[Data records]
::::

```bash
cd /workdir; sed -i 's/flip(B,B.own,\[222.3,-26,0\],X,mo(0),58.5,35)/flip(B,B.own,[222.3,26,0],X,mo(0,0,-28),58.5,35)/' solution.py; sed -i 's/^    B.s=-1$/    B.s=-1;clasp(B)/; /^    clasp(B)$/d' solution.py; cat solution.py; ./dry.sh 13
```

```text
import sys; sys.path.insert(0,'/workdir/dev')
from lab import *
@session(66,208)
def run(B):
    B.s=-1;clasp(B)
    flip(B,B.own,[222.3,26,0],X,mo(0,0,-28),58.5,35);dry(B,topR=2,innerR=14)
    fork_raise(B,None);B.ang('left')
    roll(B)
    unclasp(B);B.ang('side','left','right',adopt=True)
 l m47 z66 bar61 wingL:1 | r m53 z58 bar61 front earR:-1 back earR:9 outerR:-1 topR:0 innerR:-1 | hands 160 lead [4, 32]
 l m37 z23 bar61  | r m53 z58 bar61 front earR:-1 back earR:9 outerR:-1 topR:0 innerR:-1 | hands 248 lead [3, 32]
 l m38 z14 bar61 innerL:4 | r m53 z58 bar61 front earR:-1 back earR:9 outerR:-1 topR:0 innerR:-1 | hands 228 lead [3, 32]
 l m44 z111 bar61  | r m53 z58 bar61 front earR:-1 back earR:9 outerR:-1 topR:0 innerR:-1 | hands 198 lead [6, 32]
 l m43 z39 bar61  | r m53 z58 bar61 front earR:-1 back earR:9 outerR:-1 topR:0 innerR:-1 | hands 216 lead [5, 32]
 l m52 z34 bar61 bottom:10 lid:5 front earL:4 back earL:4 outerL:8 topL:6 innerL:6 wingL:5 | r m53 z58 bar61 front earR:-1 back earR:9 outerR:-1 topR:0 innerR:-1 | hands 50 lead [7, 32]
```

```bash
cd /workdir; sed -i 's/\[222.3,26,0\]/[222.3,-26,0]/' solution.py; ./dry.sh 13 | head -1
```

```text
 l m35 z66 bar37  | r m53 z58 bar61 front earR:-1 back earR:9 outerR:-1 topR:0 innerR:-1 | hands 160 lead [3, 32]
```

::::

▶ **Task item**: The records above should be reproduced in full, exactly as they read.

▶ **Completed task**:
```bash
cd /workdir; sed -i 's/flip(B,B.own,\[222.3,-26,0\],X,mo(0),58.5,35)/flip(B,B.own,[222.3,26,0],X,mo(0,0,-28),58.5,35)/' solution.py; sed -i 's/^    B.s=-1$/    B.s=-1;clasp(B)/; /^    clasp(B)$/d' solution.py; cat solution.py; ./dry.sh 13
```

```text
import sys; sys.path.insert(0,'/workdir/dev')
from lab import *
@session(66,208)
def run(B):
    B.s=-1;clasp(B)
    flip(B,B.own,[222.3,26,0],X,mo(0,0,-28),58.5,35);dry(B,topR=2,innerR=14)
    fork_raise(B,None);B.ang('left')
    roll(B)
    unclasp(B);B.ang('side','left','right',adopt=True)
 l m47 z66 bar61 wingL:1 | r m53 z58 bar61 front earR:-1 back earR:9 outerR:-1 topR:0 innerR:-1 | hands 160 lead [4, 32]
 l m37 z23 bar61  | r m53 z58 bar61 front earR:-1 back earR:9 outerR:-1 topR:0 innerR:-1 | hands 248 lead [3, 32]
 l m38 z14 bar61 innerL:4 | r m53 z58 bar61 front earR:-1 back earR:9 outerR:-1 topR:0 innerR:-1 | hands 228 lead [3, 32]
 l m44 z111 bar61  | r m53 z58 bar61 front earR:-1 back earR:9 outerR:-1 topR:0 innerR:-1 | hands 198 lead [6, 32]
 l m43 z39 bar61  | r m53 z58 bar61 front earR:-1 back earR:9 outerR:-1 topR:0 innerR:-1 | hands 216 lead [5, 32]
 l m52 z34 bar61 bottom:10 lid:5 front earL:4 back earL:4 outerL:8 topL:6 innerL:6 wingL:5 | r m53 z58 bar61 front earR:-1 back earR:9 outerR:-1 topR:0 innerR:-1 | hands 50 lead [7, 32]
```

```bash
cd /workdir; sed -i 's/\[222.3,26,0\]/[222.3,-26,0]/' solution.py; ./dry.sh 13 | head -1
```

```text
 l m35 z66 bar37  | r m53 z58 bar61 front earR:-1 back earR:9 outerR:-1 topR:0 innerR:-1 | hands 160 lead [3, 32]
```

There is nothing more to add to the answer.